Voor het eerst in de geschiedenis van het WK krijgen we morgen ook een beloftenwereldkampioen bij de vrouwen. Een goede zaak zou je denken, maar de manier waarop die titel wordt uitgereikt, roept vragen op. De beloftenwedstrijd wordt geïntegreerd in die van de profs. "Fijn dat er eindelijk iets is voor beloften, maar deze manier is niet goed", zegt wieleranalist Marijn de Vries.
In een wedstrijd vallen zaterdag twee wereldtitels te verdienen: een bij de profs, voor de eerste die over de meet komt, en een bij de beloften, voor de eerste renster die jonger dan 23 is.
Ex-renster en journaliste Marijn de Vries heeft haar bedenkingen bij dat systeem: "Oftewel organiseer je een aparte wedstrijd voor U23-rensters, oftewel doe je helemaal niets. De beloften worden hiermee echt tekortgedaan."
De Vries ziet meerdere problemen met het huidige format. Ten eerste is er geen overzicht. "Het is niet zo dat de beloften een ander soort rugnummer krijgen of dat er een kleurtje in is aangebracht. Je weet dus niet eens op welke rensters je moet letten", zegt ze.
Bovendien strijden niet alle landen met gelijke wapens, vindt De Vries. "Je hebt bijvoorbeeld enerzijds de Nederlandse selectie die heel groot is. Ik kan me voorstellen dat Shirin van Anrooij gewoon haar eigen ding mag doen bij de beloften. Zij is dan ook meteen een van de topfavorieten."
"Julie De Wilde, de Belgische belofte, heeft die luxe waarschijnlijk niet. Met Lotte Kopecky hebben de Belgen een renster die echt wel iets kan doen in de finale, dus dan wil je ook dat De Wilde de rol van knecht opneemt. Maar dan geeft ze dus haar eigen kansen op. De bondscoach wordt zo in een onmogelijke positie gewrongen."
De Vries heeft ook nog een derde punt van kritiek: "Wat ook problematisch is, is dat de beloften nu dezelfde afstand moeten rijden als de elite vrouwen. En als je net overkomt van de junioren, is bijna 170 kilometer echt een heel grote afstand. De vraag is of dat wel goed is voor hun ontwikkeling."
Enerzijds wil je dat De Wilde knecht voor Kopecky, anderzijds offert ze dan haar eigen kansen op.

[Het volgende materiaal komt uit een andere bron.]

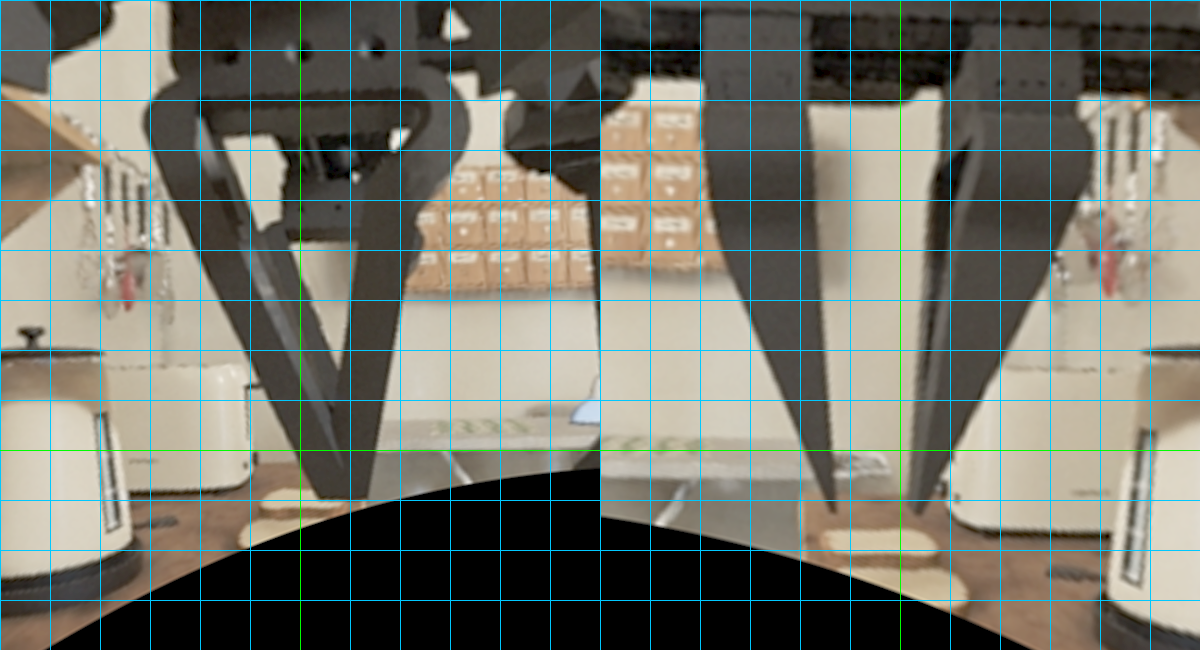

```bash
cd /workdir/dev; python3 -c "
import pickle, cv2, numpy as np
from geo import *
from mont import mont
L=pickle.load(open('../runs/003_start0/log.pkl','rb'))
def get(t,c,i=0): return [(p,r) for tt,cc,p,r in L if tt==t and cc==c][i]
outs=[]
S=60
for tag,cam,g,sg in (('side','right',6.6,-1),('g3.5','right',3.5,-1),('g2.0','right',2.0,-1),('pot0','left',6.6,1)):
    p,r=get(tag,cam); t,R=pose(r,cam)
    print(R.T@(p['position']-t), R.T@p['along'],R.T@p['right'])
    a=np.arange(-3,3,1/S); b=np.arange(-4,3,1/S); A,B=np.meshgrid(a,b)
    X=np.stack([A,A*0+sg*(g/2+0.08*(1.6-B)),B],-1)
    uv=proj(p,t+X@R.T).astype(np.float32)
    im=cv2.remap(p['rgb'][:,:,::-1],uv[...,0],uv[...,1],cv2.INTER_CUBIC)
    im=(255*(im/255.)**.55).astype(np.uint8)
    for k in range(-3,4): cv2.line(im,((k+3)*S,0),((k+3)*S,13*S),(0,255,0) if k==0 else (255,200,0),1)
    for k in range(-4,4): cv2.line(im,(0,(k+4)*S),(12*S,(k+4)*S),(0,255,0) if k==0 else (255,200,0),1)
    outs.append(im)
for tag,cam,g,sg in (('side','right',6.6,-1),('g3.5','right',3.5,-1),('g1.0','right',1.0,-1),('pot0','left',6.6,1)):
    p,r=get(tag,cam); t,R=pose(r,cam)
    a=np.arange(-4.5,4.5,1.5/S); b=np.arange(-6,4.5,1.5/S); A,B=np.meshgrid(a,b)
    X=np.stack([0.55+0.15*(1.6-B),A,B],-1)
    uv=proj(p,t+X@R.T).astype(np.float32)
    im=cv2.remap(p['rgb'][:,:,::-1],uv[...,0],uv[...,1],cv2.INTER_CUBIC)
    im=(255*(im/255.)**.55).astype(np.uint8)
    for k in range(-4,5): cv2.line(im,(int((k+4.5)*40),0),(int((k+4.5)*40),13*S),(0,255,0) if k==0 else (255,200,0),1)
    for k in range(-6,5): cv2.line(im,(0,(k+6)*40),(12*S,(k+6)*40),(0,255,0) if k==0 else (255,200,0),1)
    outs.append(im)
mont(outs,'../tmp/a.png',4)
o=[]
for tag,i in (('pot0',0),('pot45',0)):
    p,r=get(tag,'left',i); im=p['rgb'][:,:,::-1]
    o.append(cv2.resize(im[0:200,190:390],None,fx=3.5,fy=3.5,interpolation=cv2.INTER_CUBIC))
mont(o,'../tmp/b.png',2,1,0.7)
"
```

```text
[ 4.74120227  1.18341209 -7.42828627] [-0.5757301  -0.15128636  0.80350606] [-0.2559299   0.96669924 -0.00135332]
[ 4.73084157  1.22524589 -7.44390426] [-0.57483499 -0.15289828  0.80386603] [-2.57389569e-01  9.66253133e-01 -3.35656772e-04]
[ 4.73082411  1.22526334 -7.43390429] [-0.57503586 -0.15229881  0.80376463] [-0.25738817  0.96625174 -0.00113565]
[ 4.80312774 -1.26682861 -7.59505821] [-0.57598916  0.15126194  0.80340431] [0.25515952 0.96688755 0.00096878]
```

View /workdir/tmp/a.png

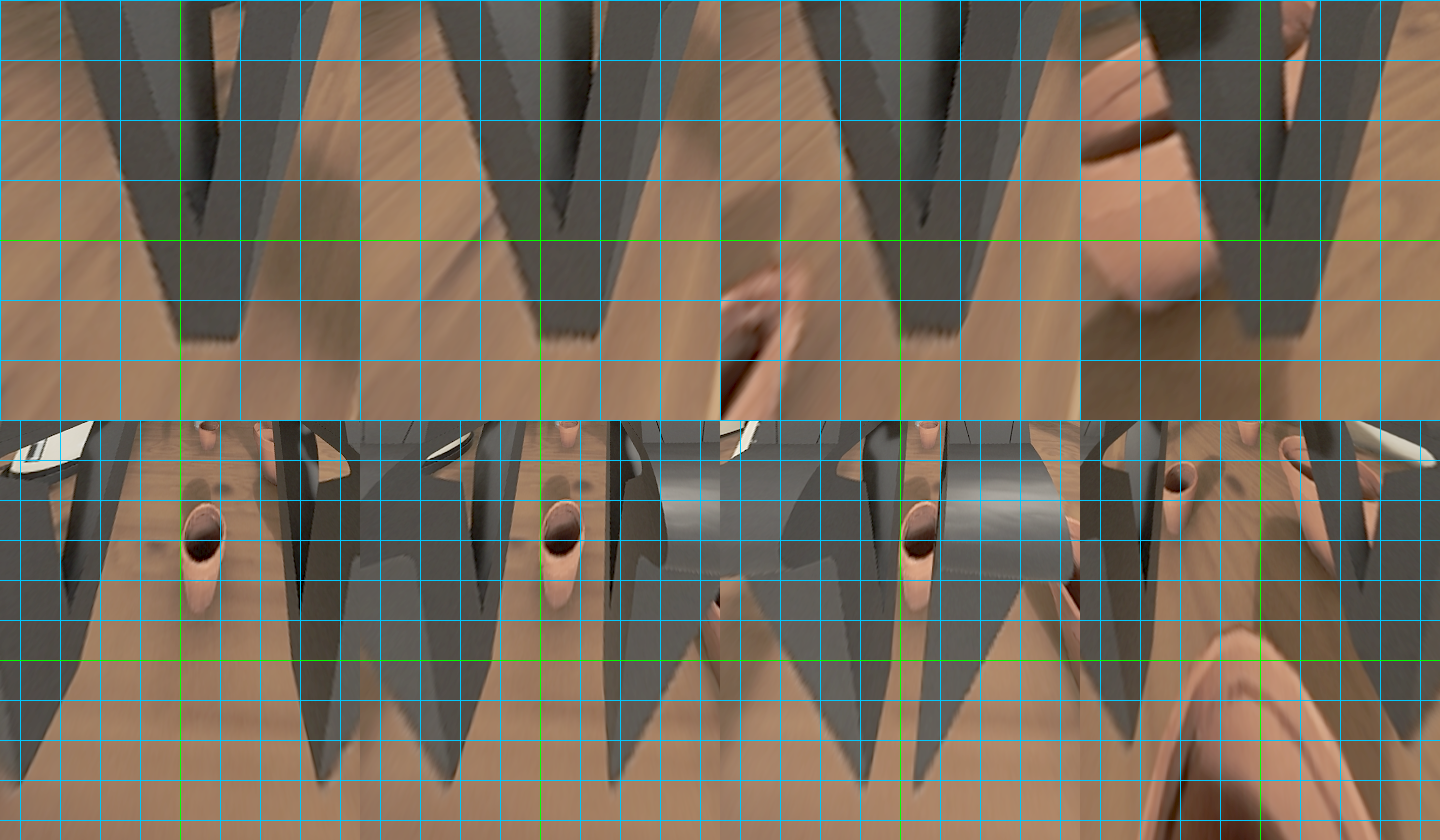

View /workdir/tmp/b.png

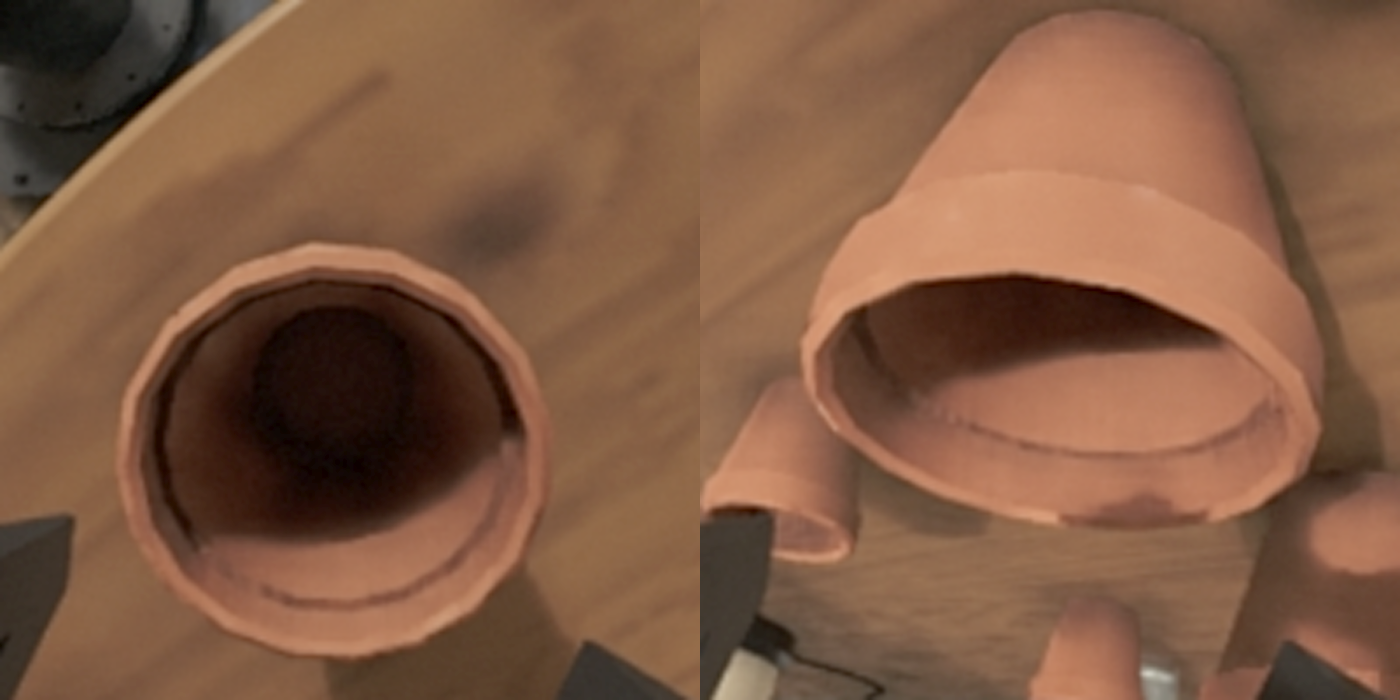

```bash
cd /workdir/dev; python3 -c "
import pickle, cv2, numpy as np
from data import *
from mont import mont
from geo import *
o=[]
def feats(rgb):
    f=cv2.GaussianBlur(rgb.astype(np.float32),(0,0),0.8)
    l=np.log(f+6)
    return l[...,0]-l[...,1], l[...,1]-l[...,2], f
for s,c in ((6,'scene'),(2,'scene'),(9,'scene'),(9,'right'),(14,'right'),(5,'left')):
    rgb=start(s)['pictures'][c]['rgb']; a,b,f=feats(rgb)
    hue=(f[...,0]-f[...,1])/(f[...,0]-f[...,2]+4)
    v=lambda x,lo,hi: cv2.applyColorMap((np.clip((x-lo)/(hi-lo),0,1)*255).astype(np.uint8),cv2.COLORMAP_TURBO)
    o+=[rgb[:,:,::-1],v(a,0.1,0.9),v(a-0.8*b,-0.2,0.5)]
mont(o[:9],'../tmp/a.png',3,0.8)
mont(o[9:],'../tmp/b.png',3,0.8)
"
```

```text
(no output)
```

De bondscoach wordt in een onmogelijke positie gewrongen.
Aparte wedstrijd enige oplossing
Het huidige format zou maar voor enkele seizoenen blijven. De UCI wil binnen een paar jaar een aparte belofte-wedstrijd organiseren. De enige juiste oplossing volgens De Vries.
"Dat is inderdaad beter", zegt ze. "De tegenargumenten zijn dan dat het peloton te klein zal zijn en de niveauverschillen te groot. En dat zal inderdaad wel zo zijn tijdens de eerste jaren, maar het is de enige manier om die categorie te laten groeien."
"Bovendien geef je met een aparte wedstrijd ook de kans aan een bredere lijn van rensters. Als je nu naar de Nederlandse selectie kijkt, zijn er heel wat rensters thuisgebleven die zeker het niveau van het WK U23 waard zouden zijn. Het zou gewoon gelijkwaardig moeten zijn aan de mannen", besluit de Nederlandse journalist.
Ook de Nederlandse bondscoach Loes Gunnewijk had haar poulain Shirin van Anrooij liever in een aparte beloftecategorie zien strijden. "Dat zou veel beter zijn geweest", vertelt ze. "De overgang van de junioren naar de elite is heel groot. Het is beter om een kampioenschap te rijden met leeftijdsgenoten."
"Nu kan je twee truien verdienen in één wedstrijd. Sommige landen hebben geen belofterensters, sommige landen stemmen hun WK af op de U23... Ik had het liever anders gezien."
De Wilde, kanshebber op beloftetitel, zal rijden voor Kopecky: "Zij maakt veel kans"
Net als Marijn de Vries, loopt Julie De Wilde niet wild van het huidige format: "Het is bizar, want er zullen beloftes zijn die zullen moeten rijden voor hun elite-landgenotes en andere beloftes zullen volledig hun eigen kans mogen gaan."
De Wilde is op papier onze grote Belgische kanshebber op de beloftentitel, maar haar prioriteiten liggen elders: "Het is een speciaal gegeven, meerdere prijzen in één koers, maar met de ploeg prefereren we de wereldtitel bij de elites."
"Ik denk dat Lotte heel veel kans maakt", voegt ze er glimlachend aan toe, "Mount Pleasant ligt haar perfect. Op zo'n parcours kan ze het best uit de voeten."